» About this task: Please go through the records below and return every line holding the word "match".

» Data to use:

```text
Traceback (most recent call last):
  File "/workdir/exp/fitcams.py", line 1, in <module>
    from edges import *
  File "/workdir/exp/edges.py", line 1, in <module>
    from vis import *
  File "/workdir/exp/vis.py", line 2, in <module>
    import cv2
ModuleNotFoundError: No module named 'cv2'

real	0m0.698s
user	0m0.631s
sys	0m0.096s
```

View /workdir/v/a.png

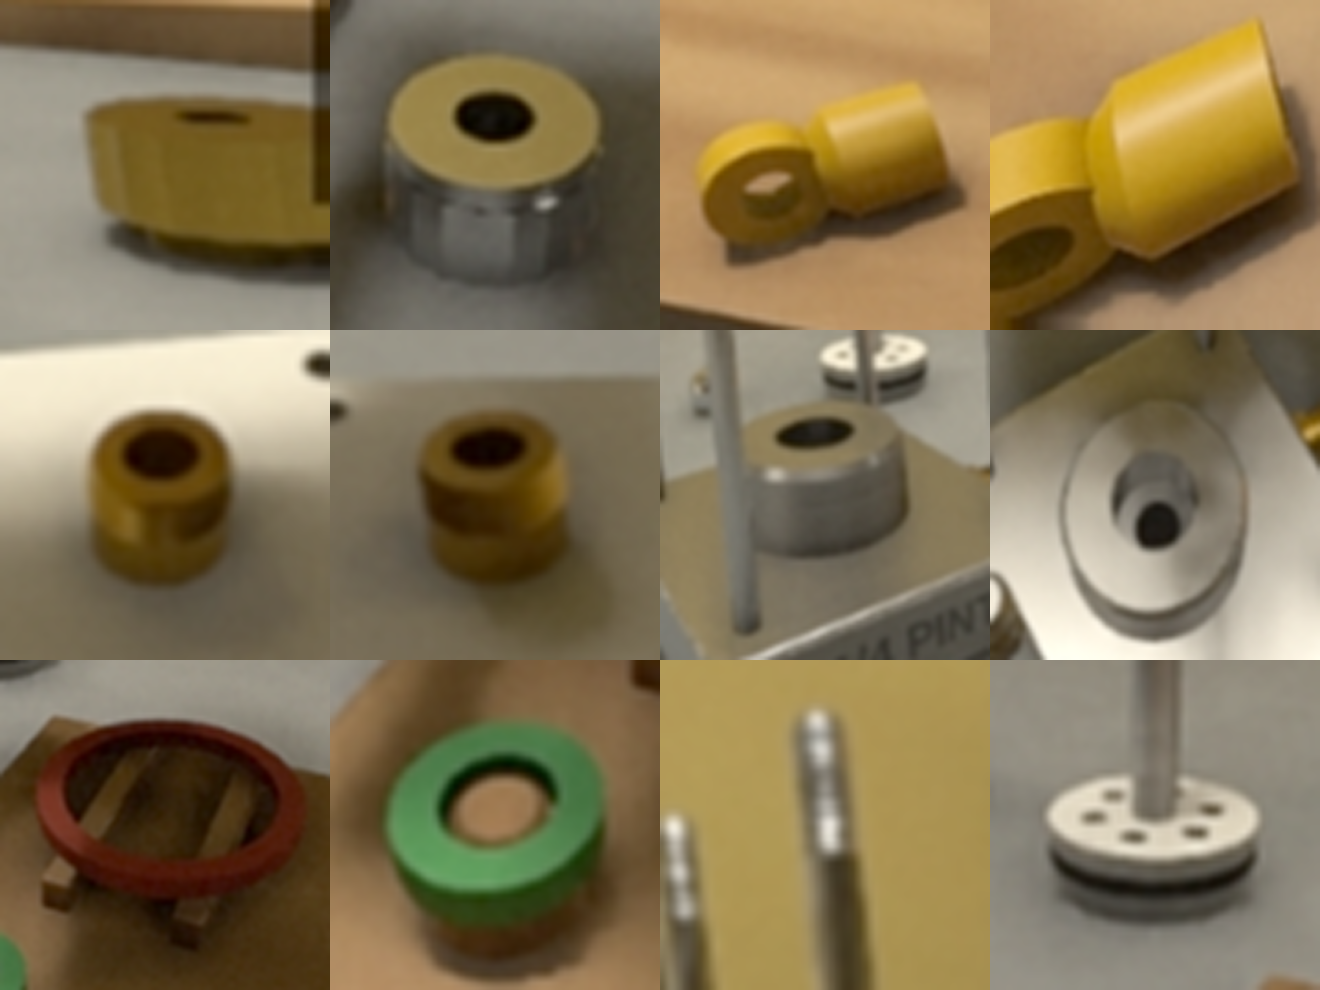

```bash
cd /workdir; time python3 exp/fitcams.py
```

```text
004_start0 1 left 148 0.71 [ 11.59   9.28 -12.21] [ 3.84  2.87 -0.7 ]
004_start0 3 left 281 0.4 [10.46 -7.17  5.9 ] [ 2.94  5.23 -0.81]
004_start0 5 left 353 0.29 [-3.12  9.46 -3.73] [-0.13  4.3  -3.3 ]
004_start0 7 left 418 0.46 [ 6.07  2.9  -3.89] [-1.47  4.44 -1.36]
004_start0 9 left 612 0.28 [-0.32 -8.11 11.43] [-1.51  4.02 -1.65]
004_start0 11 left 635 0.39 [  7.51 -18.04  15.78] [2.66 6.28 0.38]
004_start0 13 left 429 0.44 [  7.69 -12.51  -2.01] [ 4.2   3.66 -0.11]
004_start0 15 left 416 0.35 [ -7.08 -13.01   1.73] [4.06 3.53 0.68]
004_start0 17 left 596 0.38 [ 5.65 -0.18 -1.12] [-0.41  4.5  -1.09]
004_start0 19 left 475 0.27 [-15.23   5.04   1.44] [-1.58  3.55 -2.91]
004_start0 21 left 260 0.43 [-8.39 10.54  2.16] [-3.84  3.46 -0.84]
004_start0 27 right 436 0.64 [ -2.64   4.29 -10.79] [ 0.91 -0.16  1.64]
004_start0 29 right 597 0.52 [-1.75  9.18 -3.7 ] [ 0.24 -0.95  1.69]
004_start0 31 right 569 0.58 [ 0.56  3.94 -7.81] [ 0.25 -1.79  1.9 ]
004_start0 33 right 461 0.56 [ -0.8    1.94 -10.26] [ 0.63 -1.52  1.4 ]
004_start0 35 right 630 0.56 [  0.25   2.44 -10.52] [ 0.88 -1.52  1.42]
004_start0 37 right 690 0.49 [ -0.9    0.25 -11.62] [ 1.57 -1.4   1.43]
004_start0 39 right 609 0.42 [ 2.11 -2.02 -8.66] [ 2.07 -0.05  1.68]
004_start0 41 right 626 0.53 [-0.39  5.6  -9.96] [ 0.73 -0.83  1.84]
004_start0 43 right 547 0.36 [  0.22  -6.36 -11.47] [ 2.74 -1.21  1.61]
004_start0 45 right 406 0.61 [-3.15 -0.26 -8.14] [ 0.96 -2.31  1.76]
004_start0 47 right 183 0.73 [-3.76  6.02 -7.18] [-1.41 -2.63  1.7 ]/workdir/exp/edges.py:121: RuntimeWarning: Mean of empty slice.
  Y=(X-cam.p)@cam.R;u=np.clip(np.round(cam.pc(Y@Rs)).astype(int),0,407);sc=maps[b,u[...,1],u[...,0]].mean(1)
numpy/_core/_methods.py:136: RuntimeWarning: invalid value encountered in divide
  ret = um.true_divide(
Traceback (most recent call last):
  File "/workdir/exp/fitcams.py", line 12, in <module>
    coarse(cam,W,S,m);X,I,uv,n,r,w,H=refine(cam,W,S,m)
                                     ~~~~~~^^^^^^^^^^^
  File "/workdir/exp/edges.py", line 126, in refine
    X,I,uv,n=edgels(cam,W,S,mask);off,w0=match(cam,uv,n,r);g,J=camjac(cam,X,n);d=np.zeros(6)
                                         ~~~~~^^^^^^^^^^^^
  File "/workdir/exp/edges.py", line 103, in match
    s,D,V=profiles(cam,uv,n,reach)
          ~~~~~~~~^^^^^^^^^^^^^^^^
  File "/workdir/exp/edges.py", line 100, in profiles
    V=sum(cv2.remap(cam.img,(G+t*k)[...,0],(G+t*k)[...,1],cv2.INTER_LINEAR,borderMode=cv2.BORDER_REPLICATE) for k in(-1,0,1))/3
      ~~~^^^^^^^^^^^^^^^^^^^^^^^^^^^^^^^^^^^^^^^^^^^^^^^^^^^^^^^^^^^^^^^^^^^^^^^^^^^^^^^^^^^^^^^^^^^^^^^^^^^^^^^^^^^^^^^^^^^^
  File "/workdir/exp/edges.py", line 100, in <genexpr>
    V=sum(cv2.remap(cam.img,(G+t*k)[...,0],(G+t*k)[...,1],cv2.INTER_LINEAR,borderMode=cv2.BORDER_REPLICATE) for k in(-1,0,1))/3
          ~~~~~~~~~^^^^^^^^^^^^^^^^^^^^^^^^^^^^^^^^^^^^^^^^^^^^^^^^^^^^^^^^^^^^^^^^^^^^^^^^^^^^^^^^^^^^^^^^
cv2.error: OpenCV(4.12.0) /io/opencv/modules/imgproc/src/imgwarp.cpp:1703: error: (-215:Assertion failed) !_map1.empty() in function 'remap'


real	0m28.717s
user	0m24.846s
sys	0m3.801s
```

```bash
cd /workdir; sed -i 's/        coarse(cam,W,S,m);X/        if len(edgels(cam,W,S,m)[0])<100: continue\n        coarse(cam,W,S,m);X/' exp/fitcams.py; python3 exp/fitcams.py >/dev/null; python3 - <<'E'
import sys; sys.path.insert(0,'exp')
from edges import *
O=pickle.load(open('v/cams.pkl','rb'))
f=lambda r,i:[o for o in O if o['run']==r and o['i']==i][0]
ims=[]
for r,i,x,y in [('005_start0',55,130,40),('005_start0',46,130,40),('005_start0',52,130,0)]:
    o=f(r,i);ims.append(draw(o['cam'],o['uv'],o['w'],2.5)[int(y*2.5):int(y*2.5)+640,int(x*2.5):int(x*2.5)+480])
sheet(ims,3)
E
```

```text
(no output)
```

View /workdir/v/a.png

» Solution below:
    X,I,uv,n=edgels(cam,W,S,mask);off,w0=match(cam,uv,n,r);g,J=camjac(cam,X,n);d=np.zeros(6)
  File "/workdir/exp/edges.py", line 103, in match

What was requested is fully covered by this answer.